Время и культура, правда, окутали мистической дымкой фимиама корявое родословное дерево исторической школы; его украсила фантастической резьбой романтика, ему привила свои черты спекулятивная философия; многочисленные учёные плоды были сбиты с этого дерева, высушены и с большой пышностью сложены в обширной кладовой немецкой учёности. Но в сущности немного требуется критики, чтобы за благоухающими современными фразами распознать грязные старые фантазии нашего просветителя ancien r?gime, а за высокопарной елейностью – его блудливую пошлость.

Если Гуго говорит: «Животная природа составляет юридический отличительный признак человека», – выходит, что право есть животное право, – то образованные современники вместо грубых, откровенных слов «животное право» говорят «органическое право» или что-то в этом роде; ибо кому при слове организм сейчас же придёт на ум животный организм?

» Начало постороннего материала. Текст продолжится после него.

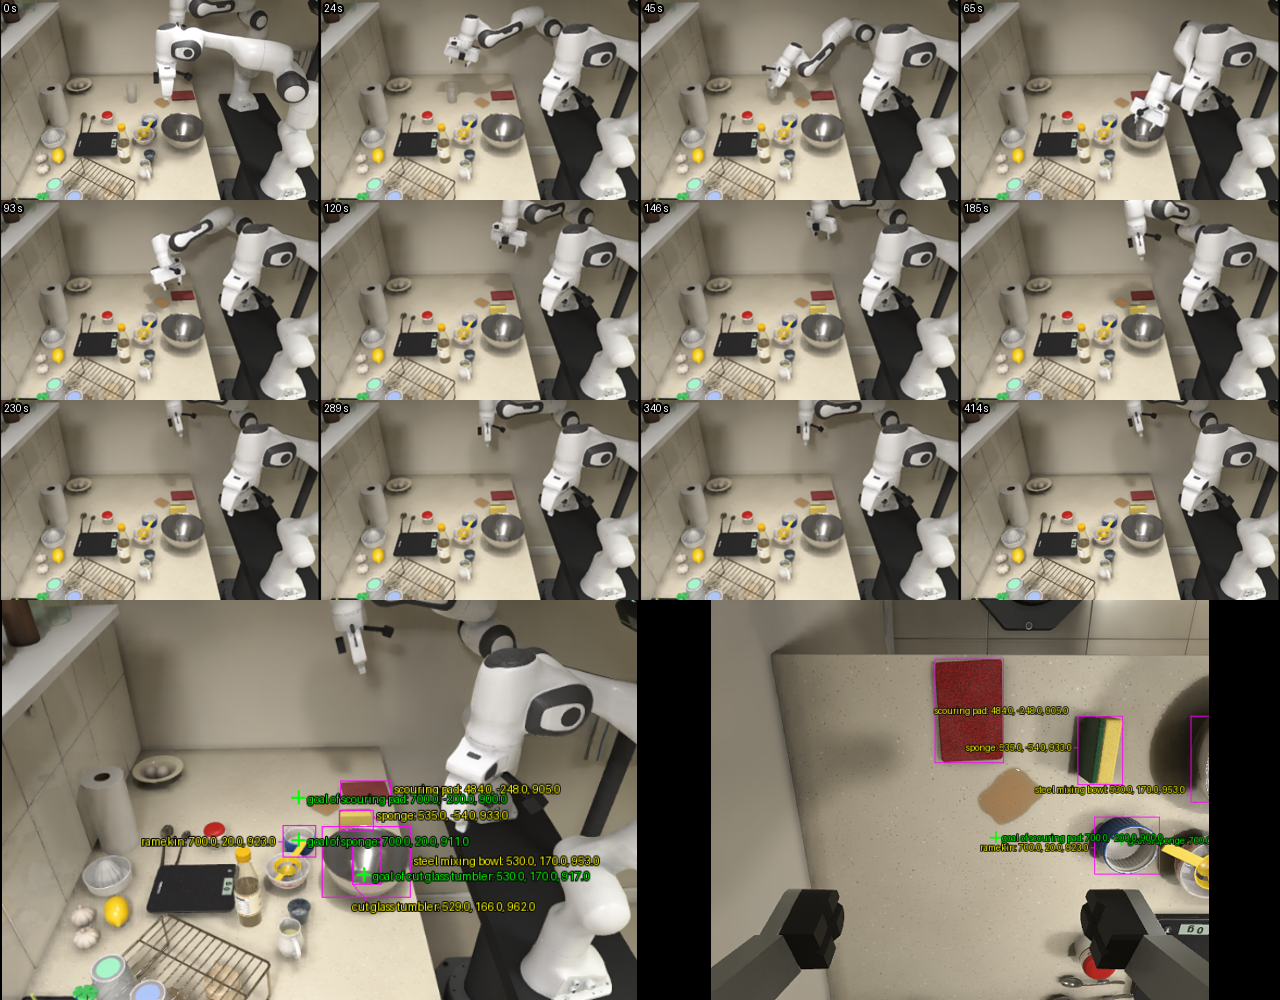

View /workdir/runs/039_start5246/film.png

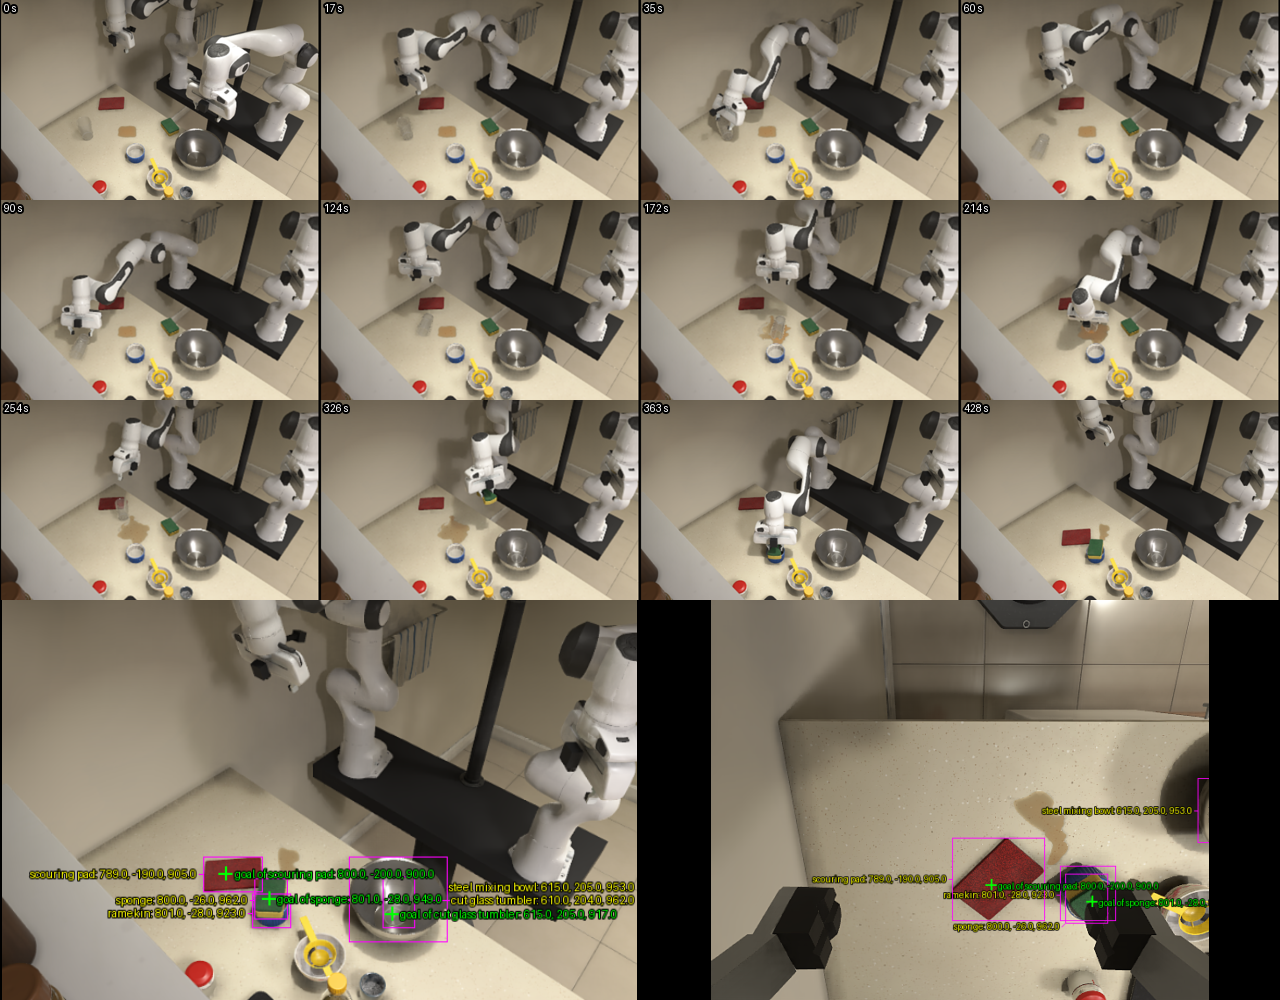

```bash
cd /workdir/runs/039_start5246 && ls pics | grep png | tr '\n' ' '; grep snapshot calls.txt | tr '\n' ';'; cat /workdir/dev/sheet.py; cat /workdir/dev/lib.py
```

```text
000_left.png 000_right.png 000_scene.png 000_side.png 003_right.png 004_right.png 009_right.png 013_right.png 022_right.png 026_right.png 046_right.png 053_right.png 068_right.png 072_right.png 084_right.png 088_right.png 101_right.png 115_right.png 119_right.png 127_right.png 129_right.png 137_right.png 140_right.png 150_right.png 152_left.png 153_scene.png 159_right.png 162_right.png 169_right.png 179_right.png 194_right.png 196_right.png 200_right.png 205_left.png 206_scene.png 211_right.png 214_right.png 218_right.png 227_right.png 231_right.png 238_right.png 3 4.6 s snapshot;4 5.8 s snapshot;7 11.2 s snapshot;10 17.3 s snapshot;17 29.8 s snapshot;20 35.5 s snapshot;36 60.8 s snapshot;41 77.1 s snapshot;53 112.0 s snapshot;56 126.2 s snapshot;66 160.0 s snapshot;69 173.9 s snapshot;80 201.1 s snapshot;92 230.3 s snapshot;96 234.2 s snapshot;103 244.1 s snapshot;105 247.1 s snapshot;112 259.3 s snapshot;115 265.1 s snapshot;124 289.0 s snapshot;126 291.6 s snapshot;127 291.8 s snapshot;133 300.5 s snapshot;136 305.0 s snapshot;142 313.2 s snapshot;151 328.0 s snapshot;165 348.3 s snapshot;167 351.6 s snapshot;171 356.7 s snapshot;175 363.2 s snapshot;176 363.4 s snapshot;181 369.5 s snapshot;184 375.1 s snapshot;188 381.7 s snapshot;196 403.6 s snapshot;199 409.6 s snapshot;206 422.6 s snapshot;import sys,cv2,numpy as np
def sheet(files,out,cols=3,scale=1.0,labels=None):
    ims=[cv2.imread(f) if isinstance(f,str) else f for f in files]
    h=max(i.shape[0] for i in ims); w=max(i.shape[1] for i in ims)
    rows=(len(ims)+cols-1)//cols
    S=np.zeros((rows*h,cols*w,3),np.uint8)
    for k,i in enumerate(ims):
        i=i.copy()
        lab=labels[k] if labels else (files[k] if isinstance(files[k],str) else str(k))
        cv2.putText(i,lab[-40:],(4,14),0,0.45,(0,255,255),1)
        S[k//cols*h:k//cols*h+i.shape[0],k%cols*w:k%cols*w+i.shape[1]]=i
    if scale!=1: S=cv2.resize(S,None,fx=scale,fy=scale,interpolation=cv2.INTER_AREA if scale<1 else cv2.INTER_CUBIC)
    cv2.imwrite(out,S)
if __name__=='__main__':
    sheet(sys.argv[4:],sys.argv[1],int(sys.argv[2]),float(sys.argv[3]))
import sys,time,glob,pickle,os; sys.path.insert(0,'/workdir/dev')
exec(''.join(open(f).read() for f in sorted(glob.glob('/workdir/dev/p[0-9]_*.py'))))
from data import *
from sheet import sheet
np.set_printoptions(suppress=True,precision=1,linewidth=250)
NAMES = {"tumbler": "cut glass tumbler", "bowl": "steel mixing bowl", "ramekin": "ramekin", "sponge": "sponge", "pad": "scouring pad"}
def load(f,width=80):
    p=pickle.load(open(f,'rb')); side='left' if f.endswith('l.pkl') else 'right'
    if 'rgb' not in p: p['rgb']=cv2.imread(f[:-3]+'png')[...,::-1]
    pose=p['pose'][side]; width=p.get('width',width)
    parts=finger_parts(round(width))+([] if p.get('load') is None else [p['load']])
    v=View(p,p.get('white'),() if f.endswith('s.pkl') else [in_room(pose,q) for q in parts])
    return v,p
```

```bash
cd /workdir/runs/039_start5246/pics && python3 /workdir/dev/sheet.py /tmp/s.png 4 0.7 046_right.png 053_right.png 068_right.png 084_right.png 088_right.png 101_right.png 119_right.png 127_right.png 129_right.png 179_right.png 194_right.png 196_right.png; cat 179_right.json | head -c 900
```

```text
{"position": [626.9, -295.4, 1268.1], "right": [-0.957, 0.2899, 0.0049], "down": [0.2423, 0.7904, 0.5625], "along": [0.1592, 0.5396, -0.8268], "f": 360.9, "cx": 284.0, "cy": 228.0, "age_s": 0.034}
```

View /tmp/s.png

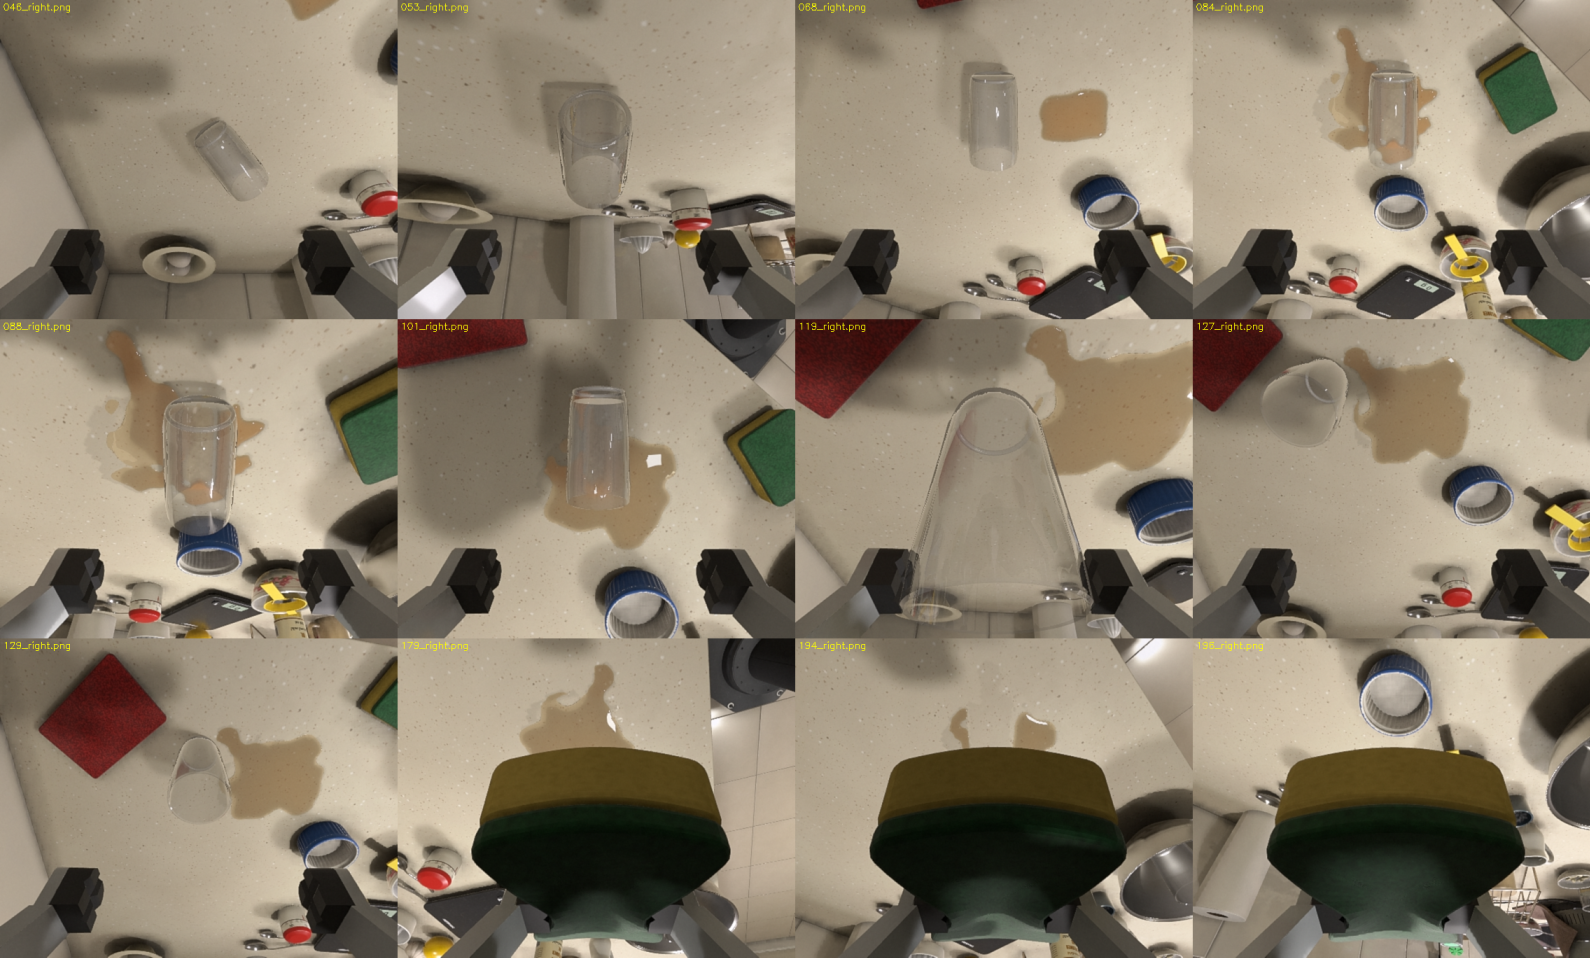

Если Гуго говорит, что в браке и в других нравственно-правовых институтах нет разума, то современные господа говорят, что эти институты не являются, правда, созданиями человеческого разума, но они являются зато отражениями высшего «позитивного» разума – и так во всём. Один только вывод высказывают все они с одинаковой грубостью: право произвола и насилия.

Юридические и исторические теории Галлера, Шталя, Лео и их единомышленников надо рассматривать только как codices rescripti[33] естественного права Гуго, в которых после нескольких операций критического анализа опять обнаруживается старый первоначальный текст, – мы при случае покажем это более подробно.

Все попытки разукрасить этот текст тем безуспешней, что в наших руках имеется старый манифест, – хотя и не очень вразумительный, но смысл которого очень легко уразуметь.

• • •

Написано К. Марксом в апреле – начале августа 1842 г.

Напечатано (без «Главы о браке») в приложении к «Rheinische Zeitung» № 221, 9 августа 1842 г.

«Глава о браке» впервые опубликована на языке оригинала ИМЭЛС в 1927 г.